We consider the following prescribed curvature problem involving polyharmonic operator:

where \(m^*=\frac{2N}{N-2m},\; N\ge 4m+1\), \(m \in {\mathbb {N}}_+\), \((y',y'') \in {\mathbb {R}}^{2} \times {\mathbb {R}}^{N-2}\), and \(Q(|y'|,y'')\) is a bounded nonnegative function in \({\mathbb {R}}^{+} \times {\mathbb {R}}^{N-2}\). \({\mathbb {S}}^N\) is the unit sphere with induced Riemannian metric g, \(D_m\) is the polyharmonic operator given by \(D_m=\prod _{k=1}^m(-\Delta _g+\frac{1}{4}(N-2k)(N+2k-2)),\) where \(\Delta _g\) is the Laplace–Beltrami operator on \({\mathbb {S}}^N\). By using a finite reduction argument and local Pohozaev-type identities for polyharmonic operator, we prove that if \(N \ge 4m+1\) and \(Q(r,y'')\) has a stable critical point \((r_0,y_0'')\), then the above problem has infinitely many solutions, whose energy can be arbitrarily large.

我们考虑以下涉及多谐算子的规定曲率问题：

其中\（m ^ * = \ frac {2N} {N-2m}，\; N \ ge 4m + 1 \），\（m \ in {\ mathbb {N}} _ + \），\（（y '，y''）\ in {\ mathbb {R}} ^ {2} \ times {\ mathbb {R}} ^ {N-2} \）和\（Q（| y'|，y'' ）\）是\（{\ mathbb {R}} ^ {+} \ times {\ mathbb {R}} ^ {N-2} \）中的有界非负函数。
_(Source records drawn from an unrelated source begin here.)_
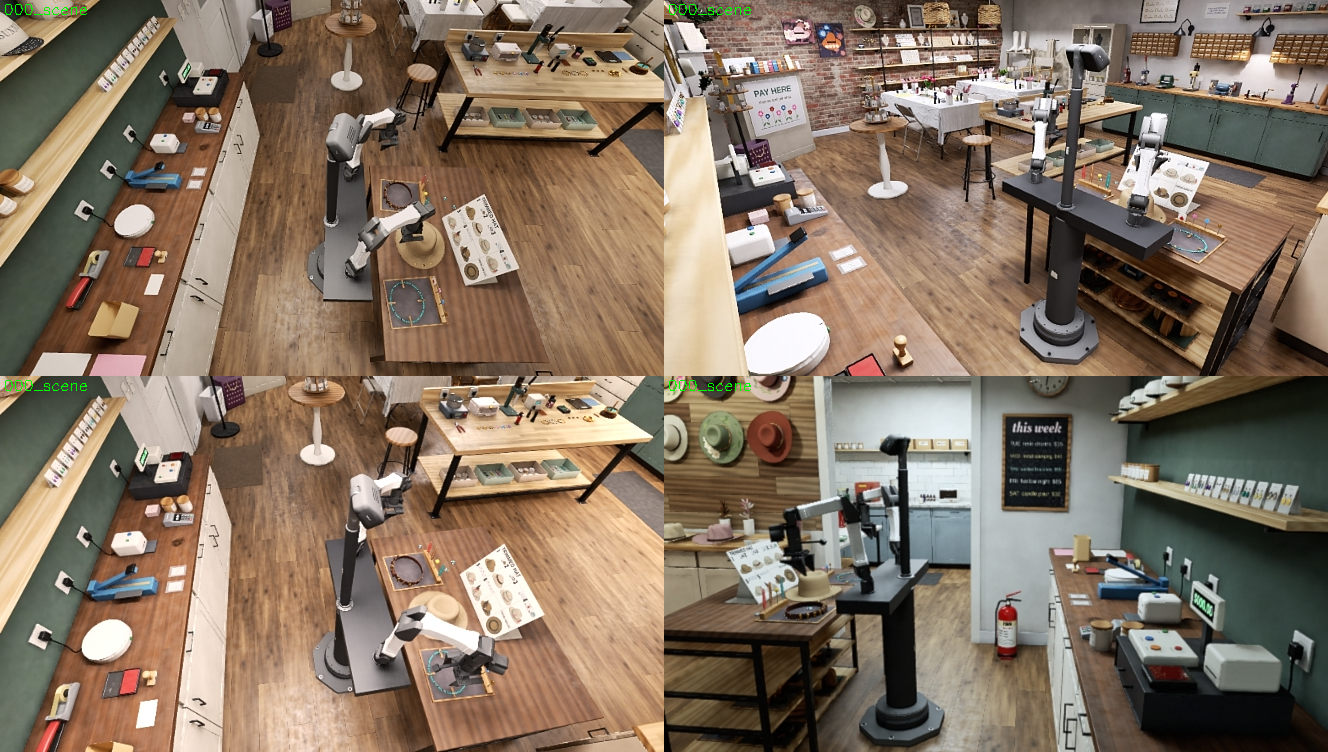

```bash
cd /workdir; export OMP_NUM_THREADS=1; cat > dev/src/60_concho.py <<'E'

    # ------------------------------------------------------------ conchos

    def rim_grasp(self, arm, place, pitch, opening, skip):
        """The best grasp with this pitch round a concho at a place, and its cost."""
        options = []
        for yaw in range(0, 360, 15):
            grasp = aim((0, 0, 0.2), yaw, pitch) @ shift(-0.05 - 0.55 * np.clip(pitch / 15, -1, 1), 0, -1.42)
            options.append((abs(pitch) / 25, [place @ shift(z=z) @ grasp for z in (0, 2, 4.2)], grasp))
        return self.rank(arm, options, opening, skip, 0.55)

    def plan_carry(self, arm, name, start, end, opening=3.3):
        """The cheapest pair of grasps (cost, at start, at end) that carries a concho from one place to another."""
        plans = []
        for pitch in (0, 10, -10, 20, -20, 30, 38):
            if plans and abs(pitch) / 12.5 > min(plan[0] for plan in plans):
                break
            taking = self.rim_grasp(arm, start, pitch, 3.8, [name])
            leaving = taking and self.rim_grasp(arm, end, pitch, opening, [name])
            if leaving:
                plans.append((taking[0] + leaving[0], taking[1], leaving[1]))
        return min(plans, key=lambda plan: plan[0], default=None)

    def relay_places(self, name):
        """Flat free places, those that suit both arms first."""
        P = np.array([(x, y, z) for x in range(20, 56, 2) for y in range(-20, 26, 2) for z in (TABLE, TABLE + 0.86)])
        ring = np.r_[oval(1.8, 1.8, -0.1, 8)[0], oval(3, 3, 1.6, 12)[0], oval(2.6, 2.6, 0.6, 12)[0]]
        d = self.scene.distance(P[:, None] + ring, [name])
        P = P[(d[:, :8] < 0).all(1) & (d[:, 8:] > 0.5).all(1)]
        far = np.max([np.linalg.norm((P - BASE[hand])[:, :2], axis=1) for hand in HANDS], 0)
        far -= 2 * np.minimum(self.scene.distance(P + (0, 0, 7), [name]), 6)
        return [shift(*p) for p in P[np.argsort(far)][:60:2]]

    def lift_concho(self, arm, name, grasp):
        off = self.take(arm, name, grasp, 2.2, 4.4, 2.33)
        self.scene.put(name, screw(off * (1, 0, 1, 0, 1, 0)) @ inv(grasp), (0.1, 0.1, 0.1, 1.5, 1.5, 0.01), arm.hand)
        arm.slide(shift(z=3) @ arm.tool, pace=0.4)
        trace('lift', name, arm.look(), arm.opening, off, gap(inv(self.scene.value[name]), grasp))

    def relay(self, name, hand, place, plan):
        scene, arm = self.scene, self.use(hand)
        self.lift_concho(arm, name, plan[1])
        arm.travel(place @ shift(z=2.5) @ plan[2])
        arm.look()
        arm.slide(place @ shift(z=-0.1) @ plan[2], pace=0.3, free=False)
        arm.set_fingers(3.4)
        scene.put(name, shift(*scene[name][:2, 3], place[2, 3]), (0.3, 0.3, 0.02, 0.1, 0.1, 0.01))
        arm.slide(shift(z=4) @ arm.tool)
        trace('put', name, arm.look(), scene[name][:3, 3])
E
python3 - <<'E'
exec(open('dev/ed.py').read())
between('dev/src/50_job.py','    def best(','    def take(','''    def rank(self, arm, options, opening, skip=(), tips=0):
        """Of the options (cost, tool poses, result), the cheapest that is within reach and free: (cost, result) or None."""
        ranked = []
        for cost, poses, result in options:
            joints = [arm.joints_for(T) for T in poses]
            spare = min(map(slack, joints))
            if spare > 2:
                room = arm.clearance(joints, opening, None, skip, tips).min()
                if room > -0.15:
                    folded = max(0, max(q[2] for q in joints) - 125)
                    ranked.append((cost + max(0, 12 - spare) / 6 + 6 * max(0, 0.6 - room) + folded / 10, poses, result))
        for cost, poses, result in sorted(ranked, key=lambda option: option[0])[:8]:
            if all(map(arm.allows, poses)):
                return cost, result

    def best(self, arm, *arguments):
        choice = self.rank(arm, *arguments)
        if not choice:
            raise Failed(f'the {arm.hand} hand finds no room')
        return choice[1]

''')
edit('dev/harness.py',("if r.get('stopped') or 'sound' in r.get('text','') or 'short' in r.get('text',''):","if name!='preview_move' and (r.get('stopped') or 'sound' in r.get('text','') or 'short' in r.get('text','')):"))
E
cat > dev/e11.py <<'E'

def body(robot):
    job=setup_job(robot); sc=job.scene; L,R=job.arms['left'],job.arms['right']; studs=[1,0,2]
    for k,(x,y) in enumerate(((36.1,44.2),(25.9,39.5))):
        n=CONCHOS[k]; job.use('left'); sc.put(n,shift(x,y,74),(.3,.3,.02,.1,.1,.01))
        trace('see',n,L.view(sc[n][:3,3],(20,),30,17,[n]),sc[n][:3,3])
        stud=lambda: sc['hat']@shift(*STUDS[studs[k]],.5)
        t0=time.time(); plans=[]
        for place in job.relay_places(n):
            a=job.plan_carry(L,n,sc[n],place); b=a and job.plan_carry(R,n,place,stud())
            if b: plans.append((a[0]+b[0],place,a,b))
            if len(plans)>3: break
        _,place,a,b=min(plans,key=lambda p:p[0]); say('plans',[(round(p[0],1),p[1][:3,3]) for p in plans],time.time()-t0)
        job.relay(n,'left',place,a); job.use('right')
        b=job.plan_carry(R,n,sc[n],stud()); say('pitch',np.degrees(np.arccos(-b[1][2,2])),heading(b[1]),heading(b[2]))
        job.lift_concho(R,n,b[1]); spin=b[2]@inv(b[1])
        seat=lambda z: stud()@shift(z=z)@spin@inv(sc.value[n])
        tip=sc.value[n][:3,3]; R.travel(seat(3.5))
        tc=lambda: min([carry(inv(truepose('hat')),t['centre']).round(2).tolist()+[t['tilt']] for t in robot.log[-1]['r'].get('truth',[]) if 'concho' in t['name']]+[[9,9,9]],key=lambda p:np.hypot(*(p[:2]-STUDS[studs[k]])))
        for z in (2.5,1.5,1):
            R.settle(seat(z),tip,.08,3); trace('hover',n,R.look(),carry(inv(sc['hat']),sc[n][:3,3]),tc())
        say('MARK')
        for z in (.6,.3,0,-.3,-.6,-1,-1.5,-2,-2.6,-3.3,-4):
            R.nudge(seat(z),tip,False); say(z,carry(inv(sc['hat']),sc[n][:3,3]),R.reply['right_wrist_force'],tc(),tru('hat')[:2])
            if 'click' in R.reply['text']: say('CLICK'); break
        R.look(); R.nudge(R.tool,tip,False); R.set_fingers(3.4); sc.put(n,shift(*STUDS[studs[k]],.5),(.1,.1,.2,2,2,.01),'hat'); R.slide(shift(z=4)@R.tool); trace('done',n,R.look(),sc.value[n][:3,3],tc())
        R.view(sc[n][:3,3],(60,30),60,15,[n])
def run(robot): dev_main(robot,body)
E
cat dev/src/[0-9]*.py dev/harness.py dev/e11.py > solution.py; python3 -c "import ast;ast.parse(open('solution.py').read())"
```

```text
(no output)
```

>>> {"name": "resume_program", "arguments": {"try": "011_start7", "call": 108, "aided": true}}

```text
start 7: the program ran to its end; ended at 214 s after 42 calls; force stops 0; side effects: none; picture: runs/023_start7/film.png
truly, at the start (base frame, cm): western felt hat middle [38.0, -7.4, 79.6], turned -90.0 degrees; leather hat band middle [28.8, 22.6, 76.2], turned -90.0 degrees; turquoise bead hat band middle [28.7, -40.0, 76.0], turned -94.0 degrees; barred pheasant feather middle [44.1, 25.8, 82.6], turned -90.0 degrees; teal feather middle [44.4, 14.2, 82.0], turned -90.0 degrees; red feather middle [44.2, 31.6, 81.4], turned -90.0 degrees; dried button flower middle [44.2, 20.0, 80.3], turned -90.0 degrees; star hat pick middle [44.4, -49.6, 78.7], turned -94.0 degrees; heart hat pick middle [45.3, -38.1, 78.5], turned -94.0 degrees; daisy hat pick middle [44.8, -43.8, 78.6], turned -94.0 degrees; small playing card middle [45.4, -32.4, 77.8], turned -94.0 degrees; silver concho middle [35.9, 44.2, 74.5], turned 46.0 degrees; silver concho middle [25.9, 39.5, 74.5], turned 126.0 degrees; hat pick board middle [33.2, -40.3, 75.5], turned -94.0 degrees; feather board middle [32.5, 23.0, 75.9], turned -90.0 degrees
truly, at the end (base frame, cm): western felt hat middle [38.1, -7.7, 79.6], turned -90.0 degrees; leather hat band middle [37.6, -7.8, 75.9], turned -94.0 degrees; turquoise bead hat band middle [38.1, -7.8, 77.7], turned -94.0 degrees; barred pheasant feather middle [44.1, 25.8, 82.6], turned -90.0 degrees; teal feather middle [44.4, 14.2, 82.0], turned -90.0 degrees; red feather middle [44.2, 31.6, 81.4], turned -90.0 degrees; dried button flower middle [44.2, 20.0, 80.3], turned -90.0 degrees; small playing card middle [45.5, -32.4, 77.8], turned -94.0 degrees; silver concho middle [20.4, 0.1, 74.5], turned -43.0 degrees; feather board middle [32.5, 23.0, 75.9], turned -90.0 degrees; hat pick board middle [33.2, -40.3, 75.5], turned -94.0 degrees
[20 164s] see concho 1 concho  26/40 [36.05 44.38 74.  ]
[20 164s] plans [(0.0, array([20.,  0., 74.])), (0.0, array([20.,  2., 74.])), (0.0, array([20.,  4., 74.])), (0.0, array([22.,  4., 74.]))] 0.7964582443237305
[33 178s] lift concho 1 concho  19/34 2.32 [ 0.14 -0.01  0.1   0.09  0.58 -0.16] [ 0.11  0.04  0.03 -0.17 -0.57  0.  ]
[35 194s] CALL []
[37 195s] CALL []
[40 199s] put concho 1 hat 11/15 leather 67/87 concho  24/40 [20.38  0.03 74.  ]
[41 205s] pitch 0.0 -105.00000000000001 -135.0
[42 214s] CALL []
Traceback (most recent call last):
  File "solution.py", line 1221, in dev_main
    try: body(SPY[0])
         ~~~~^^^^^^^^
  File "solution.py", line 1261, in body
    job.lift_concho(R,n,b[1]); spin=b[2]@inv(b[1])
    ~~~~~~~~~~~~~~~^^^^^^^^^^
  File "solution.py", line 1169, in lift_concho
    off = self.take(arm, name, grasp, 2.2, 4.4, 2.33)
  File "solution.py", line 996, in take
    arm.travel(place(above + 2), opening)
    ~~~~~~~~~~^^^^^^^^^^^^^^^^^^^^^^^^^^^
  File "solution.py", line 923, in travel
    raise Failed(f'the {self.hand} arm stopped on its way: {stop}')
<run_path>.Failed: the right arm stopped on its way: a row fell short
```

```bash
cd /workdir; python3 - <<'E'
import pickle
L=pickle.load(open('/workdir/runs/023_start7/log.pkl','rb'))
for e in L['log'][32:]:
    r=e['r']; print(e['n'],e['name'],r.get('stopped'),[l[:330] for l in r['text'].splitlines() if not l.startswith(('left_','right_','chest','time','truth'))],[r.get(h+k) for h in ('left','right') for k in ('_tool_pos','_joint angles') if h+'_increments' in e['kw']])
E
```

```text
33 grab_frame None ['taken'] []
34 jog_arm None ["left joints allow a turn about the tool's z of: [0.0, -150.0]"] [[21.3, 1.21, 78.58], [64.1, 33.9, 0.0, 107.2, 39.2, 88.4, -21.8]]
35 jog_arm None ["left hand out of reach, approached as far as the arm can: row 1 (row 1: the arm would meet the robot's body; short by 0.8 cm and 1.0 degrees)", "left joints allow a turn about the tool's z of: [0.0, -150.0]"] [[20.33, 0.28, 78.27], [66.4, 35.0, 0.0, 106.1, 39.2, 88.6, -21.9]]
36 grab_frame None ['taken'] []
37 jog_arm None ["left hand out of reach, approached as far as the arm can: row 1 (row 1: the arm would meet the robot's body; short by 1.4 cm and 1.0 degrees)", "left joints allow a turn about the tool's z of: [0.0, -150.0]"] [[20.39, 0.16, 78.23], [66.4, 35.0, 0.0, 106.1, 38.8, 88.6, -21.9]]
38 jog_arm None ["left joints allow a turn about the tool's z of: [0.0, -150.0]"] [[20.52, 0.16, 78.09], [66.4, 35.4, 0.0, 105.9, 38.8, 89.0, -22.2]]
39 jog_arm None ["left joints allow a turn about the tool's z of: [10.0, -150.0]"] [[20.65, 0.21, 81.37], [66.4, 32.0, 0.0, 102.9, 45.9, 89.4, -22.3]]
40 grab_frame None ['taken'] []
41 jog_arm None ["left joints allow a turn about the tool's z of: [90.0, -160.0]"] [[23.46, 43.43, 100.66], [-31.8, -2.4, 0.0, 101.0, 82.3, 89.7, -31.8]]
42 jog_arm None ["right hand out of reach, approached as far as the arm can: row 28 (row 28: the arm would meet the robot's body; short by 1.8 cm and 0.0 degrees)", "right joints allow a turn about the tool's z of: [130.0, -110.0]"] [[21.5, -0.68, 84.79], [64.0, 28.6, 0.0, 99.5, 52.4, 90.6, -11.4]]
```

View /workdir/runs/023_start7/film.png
\（{\ mathbb {S}} ^ N \）是具有诱导黎曼度量g的单位球面，\（D_m \）是\（D_m = \ prod _ {k = 1} ^ m（- \ Delta _g + \ frac {1} {4}（N-2k）（N + 2k-2）），\）其中\（\ Delta _g \）是\（{\ mathbb {S} } ^ N \）。通过对多谐波算子使用有限约简参数和局部Pohozaev型恒等式，我们证明了如果\（N \ ge 4m + 1 \）和\（Q（r，y''）\）具有稳定的临界点\（ （r_0，y_0''）\），则上述问题具有无限多个解决方案，其能量可以任意大。